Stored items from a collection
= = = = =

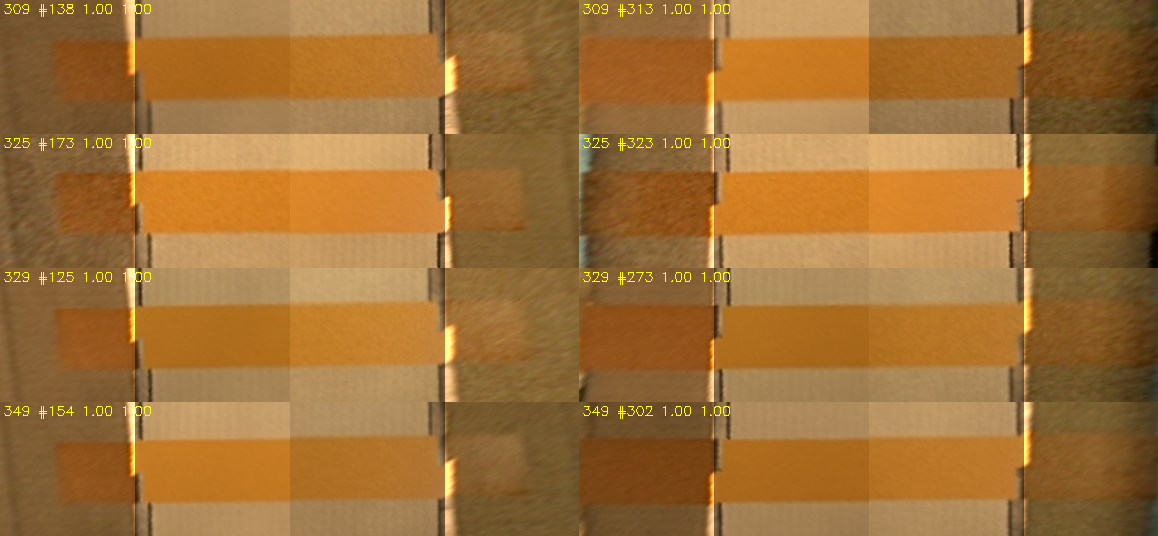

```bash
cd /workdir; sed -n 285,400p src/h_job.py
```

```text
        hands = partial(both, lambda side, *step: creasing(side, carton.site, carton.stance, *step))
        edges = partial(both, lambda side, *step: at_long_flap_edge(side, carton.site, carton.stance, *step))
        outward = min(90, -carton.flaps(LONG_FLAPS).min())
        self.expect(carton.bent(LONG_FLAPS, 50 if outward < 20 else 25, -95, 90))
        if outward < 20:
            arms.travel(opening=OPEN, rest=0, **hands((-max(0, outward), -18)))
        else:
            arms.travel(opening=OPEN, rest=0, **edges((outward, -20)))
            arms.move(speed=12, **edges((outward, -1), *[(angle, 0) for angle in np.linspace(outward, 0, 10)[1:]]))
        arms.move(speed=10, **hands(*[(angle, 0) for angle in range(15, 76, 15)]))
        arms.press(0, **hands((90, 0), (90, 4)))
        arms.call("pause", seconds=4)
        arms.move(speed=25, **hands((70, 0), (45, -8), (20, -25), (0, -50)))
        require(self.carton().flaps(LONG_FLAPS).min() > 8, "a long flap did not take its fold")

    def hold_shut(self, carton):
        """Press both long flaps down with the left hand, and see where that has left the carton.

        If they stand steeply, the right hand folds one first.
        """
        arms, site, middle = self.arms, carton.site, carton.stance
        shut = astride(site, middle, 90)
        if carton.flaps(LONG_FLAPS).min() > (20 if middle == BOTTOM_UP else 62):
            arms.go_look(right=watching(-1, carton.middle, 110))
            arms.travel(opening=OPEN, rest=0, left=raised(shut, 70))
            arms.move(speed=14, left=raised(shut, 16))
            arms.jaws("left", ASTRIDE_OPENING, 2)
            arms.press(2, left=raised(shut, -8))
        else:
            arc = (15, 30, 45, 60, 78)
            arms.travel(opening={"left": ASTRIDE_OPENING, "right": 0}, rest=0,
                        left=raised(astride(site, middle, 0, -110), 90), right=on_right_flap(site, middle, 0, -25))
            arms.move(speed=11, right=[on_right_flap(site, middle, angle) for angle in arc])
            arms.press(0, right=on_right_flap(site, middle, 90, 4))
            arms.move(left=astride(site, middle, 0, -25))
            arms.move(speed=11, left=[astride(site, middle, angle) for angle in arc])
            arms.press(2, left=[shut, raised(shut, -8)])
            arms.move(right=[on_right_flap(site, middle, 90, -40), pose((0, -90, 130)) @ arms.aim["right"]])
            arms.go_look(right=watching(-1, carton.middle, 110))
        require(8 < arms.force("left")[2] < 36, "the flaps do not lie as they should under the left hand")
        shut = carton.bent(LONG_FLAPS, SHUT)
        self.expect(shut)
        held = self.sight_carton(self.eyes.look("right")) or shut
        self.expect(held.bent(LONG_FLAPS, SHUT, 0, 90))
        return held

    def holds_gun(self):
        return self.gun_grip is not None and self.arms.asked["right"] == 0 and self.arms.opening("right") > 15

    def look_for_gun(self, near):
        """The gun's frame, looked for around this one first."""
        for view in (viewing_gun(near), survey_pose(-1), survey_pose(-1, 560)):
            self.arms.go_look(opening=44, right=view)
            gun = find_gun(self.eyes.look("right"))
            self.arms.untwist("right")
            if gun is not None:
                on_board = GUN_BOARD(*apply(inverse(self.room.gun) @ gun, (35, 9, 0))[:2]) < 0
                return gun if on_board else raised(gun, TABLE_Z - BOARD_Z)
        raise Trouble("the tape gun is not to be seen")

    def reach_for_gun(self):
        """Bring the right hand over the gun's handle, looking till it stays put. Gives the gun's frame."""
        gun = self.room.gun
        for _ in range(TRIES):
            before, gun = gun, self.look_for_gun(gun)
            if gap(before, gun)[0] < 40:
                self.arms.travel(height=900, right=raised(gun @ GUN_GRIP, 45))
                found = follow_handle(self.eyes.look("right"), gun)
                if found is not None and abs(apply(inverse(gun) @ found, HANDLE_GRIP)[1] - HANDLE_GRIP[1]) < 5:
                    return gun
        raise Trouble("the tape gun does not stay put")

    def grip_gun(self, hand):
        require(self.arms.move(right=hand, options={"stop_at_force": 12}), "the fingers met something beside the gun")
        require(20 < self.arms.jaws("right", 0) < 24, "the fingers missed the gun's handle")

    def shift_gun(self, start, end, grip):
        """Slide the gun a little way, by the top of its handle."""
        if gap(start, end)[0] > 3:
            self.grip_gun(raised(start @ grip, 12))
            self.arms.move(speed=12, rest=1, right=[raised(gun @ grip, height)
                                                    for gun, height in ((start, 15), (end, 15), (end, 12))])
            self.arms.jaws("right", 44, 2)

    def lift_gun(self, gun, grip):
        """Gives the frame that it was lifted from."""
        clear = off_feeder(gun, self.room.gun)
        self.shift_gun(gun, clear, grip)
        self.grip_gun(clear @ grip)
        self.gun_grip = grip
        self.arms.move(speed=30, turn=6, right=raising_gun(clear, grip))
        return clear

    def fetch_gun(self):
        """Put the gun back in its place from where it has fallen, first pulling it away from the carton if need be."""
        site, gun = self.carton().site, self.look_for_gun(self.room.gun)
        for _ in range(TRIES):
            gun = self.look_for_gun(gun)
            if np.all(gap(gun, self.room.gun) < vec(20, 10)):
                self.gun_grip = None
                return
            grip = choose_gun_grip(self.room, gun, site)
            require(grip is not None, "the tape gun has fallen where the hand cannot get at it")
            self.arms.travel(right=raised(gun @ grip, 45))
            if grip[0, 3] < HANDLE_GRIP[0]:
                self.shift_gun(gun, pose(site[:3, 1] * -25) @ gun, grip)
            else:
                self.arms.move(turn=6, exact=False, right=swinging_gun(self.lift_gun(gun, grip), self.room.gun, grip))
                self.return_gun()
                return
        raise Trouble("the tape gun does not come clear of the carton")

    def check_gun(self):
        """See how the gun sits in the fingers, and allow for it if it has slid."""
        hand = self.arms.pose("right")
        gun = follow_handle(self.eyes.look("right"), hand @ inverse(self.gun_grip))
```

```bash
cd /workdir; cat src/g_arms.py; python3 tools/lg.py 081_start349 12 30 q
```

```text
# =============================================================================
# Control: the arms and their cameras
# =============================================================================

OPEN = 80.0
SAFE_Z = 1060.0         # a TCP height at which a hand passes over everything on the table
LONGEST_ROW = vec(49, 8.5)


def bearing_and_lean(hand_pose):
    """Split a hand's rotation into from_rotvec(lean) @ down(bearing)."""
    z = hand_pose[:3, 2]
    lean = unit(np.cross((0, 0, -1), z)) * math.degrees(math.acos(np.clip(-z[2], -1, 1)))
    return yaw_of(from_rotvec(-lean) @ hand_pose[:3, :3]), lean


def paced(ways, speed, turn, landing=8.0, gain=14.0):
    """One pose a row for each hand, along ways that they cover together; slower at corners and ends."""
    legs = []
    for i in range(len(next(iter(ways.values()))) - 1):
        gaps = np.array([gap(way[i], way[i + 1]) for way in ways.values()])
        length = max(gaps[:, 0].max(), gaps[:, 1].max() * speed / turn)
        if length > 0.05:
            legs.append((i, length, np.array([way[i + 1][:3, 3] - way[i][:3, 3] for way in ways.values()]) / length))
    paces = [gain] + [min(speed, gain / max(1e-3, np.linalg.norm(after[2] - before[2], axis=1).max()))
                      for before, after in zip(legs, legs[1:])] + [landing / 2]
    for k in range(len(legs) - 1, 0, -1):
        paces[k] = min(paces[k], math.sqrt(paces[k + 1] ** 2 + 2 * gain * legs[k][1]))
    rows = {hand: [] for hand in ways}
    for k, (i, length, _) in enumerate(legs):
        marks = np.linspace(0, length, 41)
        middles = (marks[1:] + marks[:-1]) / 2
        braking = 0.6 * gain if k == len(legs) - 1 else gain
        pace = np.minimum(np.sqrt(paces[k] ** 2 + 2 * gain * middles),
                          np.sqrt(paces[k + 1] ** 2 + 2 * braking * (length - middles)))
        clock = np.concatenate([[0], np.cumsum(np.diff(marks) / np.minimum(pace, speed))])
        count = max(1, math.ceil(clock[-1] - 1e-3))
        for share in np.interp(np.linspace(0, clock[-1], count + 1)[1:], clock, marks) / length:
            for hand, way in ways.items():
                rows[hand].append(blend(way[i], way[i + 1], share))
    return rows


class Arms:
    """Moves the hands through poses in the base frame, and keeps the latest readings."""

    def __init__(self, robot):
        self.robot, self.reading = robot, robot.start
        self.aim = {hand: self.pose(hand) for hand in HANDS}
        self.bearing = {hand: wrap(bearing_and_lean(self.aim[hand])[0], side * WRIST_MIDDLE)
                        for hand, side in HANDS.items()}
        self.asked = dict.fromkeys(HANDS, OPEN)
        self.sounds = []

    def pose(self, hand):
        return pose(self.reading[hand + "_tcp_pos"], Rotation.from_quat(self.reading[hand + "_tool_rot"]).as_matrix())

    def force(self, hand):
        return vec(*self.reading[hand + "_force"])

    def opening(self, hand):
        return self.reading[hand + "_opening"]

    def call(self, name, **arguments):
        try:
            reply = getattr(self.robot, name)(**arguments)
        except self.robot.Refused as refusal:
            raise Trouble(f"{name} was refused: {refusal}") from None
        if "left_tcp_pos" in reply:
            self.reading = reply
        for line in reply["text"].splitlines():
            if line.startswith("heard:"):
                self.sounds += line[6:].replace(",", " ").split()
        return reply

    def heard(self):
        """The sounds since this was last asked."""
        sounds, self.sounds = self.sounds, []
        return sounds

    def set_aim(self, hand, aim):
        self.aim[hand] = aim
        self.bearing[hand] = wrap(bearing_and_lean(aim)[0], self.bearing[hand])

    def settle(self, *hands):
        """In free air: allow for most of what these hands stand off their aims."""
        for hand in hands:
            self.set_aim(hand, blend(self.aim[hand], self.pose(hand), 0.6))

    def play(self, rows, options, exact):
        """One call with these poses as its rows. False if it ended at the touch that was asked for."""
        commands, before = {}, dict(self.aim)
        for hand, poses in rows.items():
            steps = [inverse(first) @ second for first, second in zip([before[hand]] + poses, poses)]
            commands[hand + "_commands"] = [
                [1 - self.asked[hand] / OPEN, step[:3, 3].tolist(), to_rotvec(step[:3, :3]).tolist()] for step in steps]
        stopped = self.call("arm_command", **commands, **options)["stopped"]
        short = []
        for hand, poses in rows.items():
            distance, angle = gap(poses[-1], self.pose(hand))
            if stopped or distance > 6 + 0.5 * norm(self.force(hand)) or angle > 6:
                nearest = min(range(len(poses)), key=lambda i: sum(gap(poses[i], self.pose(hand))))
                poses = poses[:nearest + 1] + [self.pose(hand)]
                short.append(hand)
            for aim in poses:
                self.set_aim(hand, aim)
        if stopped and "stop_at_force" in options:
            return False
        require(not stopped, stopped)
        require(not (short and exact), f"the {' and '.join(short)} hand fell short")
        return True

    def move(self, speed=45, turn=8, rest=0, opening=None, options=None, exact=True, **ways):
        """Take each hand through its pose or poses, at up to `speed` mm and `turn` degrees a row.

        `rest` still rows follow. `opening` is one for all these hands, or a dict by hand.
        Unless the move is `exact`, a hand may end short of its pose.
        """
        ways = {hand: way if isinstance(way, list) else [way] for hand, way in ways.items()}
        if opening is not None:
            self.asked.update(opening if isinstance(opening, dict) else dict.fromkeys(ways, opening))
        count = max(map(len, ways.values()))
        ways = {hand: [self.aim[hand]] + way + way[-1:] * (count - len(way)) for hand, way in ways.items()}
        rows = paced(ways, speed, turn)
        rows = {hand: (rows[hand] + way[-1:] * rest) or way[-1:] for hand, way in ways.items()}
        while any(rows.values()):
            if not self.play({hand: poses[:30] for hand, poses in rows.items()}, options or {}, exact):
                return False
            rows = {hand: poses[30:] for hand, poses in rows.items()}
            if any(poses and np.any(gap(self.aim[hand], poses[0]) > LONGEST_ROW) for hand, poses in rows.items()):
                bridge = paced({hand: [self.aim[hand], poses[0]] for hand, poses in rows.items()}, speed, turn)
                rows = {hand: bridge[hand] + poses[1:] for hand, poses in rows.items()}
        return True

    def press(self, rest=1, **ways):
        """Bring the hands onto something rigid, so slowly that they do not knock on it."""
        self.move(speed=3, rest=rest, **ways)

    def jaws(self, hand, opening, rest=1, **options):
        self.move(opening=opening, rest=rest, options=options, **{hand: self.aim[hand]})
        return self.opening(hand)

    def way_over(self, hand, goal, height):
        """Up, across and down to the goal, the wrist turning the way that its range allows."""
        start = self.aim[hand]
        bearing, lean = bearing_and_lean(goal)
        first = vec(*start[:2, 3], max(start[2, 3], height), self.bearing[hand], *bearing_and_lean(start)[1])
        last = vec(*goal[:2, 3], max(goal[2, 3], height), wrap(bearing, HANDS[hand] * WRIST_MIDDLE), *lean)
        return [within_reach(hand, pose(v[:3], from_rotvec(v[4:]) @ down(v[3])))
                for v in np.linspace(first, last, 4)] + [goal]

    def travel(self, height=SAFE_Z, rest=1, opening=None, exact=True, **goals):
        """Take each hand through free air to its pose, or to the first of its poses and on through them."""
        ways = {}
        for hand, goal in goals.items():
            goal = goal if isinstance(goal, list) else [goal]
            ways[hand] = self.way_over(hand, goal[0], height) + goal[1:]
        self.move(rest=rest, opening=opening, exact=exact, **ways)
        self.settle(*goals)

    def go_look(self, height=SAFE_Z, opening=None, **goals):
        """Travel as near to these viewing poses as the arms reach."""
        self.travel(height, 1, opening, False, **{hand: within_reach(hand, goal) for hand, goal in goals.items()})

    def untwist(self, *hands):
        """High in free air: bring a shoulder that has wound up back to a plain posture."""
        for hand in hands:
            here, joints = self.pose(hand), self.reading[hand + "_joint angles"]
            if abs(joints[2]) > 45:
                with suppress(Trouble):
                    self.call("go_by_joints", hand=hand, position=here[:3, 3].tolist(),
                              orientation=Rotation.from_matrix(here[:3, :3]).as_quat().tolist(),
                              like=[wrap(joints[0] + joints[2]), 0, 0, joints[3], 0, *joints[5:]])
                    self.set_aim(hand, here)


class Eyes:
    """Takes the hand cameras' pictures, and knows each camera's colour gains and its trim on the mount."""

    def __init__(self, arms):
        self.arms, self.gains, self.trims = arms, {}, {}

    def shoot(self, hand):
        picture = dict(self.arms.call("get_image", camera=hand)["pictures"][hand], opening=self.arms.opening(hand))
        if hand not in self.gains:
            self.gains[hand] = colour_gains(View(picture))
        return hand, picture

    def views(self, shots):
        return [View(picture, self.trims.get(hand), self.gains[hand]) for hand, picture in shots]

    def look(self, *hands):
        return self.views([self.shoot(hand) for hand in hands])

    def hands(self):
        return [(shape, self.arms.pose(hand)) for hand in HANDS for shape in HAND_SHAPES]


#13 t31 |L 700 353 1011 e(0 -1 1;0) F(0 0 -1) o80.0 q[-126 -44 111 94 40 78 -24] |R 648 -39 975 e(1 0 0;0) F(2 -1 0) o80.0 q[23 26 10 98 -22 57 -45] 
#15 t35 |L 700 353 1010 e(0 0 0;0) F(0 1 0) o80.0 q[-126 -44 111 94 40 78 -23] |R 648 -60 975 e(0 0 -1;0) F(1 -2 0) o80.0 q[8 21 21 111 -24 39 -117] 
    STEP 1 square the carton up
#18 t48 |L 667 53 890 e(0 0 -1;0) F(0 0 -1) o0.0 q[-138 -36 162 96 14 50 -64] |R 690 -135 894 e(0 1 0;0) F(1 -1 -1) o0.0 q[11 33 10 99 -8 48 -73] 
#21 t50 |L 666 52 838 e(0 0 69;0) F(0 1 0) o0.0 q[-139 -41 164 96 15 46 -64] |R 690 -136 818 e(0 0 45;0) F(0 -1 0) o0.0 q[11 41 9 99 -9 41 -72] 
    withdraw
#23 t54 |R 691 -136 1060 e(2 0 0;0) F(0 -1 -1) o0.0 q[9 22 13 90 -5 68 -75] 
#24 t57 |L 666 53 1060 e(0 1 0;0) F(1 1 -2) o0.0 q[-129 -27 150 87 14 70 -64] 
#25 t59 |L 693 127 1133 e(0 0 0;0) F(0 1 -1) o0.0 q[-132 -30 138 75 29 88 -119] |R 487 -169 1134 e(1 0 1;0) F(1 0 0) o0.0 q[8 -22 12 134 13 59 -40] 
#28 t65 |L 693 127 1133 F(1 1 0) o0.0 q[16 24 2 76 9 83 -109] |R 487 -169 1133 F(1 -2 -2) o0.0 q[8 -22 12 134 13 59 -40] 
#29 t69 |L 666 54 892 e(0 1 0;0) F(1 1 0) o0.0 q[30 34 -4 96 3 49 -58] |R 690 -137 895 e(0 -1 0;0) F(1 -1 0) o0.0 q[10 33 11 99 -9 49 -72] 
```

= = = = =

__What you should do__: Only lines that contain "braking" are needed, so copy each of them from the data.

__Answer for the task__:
        braking = 0.6 * gain if k == len(legs) - 1 else gain
                          np.sqrt(paces[k + 1] ** 2 + 2 * braking * (length - middles)))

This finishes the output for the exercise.